Он работал в состоянии непроходящей ярости, не задумываясь, не осознавая своих действий. Когда же жар гнева отступил, он почувствовал, что расслабляется. Голова стала проясняться, и к нему вернулась способность соображать.
Сняв чехол с «Феррари» и подняв стеклопластиковый верх, он забрался в машину, ощущая холод кожаного сиденья, и глубоко вздохнул, смакуя ее аромат. Затем открыл отделение для ключей, достал ключ зажигания, вставил его в гнездо и повернул. Все восемь цилиндров завелись почти немедленно, и мотор заурчал, успокаивая его своим шумом.
Машина, в сущности, была игрушкой, доставляла удовольствие, и он возился с ней, как заботливая мать с младенцем, меняя свечи, поддерживая блеск на ее боках и укрывая чехлом. Она была куплена три года назад, настоящее произведение искусства, и он знал, что ее стоимость быстро растет. Теперь такая игрушка стоила пятьдесят тысяч долларов.

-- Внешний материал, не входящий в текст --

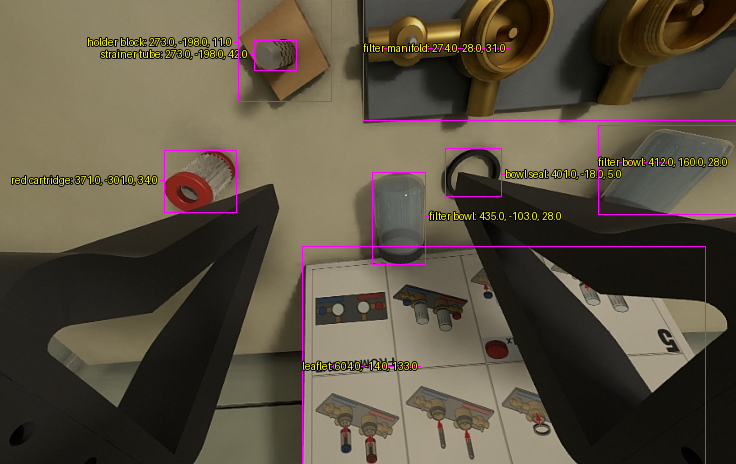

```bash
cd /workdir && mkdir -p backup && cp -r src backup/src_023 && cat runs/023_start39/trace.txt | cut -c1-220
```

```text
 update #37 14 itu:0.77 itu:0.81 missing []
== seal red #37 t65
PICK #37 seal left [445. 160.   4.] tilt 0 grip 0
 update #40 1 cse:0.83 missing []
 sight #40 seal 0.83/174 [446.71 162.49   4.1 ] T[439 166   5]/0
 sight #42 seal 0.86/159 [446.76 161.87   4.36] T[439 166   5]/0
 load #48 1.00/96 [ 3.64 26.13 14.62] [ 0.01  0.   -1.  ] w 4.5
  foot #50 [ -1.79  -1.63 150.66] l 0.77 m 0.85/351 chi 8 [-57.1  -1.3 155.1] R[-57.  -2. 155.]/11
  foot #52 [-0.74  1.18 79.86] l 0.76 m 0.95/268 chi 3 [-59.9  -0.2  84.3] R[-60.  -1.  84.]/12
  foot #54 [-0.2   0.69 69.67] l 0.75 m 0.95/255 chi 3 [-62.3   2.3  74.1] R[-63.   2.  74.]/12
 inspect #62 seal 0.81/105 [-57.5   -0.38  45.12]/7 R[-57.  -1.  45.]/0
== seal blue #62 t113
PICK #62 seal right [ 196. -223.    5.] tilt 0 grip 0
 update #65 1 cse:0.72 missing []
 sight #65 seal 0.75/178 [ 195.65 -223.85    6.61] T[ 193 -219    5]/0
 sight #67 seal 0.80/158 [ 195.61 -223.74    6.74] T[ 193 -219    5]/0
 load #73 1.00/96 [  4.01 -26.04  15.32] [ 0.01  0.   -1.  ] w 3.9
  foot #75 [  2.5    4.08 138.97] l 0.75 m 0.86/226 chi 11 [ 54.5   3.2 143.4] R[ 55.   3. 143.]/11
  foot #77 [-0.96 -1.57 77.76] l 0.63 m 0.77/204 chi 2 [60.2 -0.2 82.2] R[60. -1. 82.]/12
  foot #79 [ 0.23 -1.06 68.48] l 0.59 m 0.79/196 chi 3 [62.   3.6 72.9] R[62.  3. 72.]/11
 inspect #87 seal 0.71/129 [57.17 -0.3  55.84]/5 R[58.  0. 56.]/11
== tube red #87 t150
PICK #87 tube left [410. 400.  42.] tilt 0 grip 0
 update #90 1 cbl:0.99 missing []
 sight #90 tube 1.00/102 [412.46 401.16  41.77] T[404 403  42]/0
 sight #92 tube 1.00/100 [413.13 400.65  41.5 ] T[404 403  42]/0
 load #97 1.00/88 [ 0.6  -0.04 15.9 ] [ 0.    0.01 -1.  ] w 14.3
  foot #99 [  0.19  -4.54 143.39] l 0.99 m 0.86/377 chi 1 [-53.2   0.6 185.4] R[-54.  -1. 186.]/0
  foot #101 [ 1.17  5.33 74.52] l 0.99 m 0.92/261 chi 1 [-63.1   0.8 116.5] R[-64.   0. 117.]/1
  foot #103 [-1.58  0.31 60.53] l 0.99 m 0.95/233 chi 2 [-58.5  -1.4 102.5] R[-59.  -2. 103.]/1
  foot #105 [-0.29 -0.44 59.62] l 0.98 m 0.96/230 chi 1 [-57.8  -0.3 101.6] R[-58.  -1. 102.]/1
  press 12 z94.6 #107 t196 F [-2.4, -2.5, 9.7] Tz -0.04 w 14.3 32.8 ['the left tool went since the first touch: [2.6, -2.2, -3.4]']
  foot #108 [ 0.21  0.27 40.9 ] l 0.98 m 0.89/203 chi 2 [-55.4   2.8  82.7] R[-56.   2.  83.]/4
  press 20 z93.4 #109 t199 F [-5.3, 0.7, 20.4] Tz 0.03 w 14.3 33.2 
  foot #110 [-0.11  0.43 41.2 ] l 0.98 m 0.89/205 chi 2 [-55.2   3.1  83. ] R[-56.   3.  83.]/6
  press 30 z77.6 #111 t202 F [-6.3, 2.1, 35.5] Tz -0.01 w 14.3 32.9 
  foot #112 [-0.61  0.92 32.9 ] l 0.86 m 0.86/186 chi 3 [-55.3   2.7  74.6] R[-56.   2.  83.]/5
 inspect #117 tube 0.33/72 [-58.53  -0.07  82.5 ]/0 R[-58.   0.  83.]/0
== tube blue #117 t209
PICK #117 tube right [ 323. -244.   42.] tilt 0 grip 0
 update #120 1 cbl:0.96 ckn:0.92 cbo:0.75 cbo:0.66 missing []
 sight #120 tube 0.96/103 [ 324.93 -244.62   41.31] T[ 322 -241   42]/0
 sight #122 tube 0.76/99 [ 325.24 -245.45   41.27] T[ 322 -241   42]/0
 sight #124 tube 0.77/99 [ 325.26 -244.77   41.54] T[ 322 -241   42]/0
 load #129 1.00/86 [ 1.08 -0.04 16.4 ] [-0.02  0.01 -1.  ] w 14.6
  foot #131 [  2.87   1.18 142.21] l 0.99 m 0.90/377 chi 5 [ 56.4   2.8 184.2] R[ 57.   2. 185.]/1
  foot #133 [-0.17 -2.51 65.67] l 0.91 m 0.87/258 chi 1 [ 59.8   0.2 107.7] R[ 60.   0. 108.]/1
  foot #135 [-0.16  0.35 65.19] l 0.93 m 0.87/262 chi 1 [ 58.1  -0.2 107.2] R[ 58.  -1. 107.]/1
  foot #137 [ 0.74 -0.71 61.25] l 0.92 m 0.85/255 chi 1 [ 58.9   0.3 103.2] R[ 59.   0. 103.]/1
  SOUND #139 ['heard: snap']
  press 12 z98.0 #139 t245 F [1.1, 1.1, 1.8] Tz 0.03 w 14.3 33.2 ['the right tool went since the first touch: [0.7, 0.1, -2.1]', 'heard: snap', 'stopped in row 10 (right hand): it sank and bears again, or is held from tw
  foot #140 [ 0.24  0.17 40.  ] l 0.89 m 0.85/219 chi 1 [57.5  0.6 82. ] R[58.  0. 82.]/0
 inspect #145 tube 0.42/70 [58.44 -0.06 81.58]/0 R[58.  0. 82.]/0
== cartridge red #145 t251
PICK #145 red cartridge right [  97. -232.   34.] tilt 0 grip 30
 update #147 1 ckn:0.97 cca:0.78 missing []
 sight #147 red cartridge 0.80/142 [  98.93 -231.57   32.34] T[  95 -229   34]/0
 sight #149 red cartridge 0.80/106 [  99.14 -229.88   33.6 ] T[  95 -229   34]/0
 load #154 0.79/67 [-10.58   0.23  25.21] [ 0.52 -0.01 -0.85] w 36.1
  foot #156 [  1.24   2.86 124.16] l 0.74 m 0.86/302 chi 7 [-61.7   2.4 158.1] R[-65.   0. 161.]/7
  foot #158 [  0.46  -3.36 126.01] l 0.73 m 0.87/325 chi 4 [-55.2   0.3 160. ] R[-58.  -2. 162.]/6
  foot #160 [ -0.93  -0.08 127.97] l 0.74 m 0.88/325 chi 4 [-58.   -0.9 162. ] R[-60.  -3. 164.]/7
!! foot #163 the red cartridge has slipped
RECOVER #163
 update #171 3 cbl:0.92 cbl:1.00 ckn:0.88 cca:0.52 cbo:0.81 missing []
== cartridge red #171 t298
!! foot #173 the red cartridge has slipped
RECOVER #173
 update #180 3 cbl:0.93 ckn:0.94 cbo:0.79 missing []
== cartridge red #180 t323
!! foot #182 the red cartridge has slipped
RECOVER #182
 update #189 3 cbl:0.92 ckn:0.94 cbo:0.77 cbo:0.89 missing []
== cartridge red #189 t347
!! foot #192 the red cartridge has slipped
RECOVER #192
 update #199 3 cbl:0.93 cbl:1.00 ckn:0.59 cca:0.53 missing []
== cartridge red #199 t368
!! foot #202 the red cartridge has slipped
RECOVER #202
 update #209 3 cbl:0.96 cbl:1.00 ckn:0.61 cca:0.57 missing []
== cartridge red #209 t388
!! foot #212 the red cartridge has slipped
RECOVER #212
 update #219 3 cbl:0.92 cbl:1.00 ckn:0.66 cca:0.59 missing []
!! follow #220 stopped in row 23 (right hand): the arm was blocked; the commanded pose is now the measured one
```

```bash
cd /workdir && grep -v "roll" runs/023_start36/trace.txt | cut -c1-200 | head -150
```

Пожалуй, подумал он, надо бы перегнать машину в безопасное место или укатить куда-нибудь в ночь этаким одиноким ковбоем в поисках новых приключений, новой жизни, оставив старую жизнь за плечами. Только я и мой маленький красный «Феррари», думал он, ощущая в руках гладкость руля, а под собой — надежное тепло удобного сиденья. Он надавил на акселератор, прислушиваясь к ласкающему слух шепоту двигателя мощностью в 205 лошадиных сил. Ковер-самолет весом в 3200 фунтов.[38]
Но реальность в конце концов оторвала его от грез. Он вспомнил о Мерседес. Без сомнения, ответственность за ее смерть лежит на Барбаре. Он вылез из машины и затолкал кошку в пластиковый пакет. Бросив искалеченную тушку на сиденье рядом с собой, он осторожно вывел машину задом из гаража и поехал по темным улицам. Встречный ветер пошел ему на пользу, помогал сбросить напряжение. Тут же позабыв о произошедшем, он дал себе слиться с мощью «Феррари», наслаждаясь свободой. Избавлением. Доехав до моста, он остановился, сгреб с сиденья пластиковый пакет и зашвырнул его в Потомак.
Избавившись от Мерседес, он дал себе слово, что постарается сделать все, чтобы дети ничего не узнали о безумном поступке их матери. Она воспользовалась комнатой их дочери для своих гнусных шпионских целей. Само по себе это хуже любого подглядывания. Отвратительно! Неудивительно, что в результате погибла Мерседес. Это возмездие. Пусть дети думают, что кошка просто потерялась.
Вернувшись домой, он поставил «Феррари» в гараж. Затем собрал пленки и сжег их в камине в библиотеке. Вот так нужно было поступить в свое время Никсону, думал он, глядя, как пластик скручивается и быстро превращается в пепел. Он пожалел, что на месте пленок оказалась не Барбара.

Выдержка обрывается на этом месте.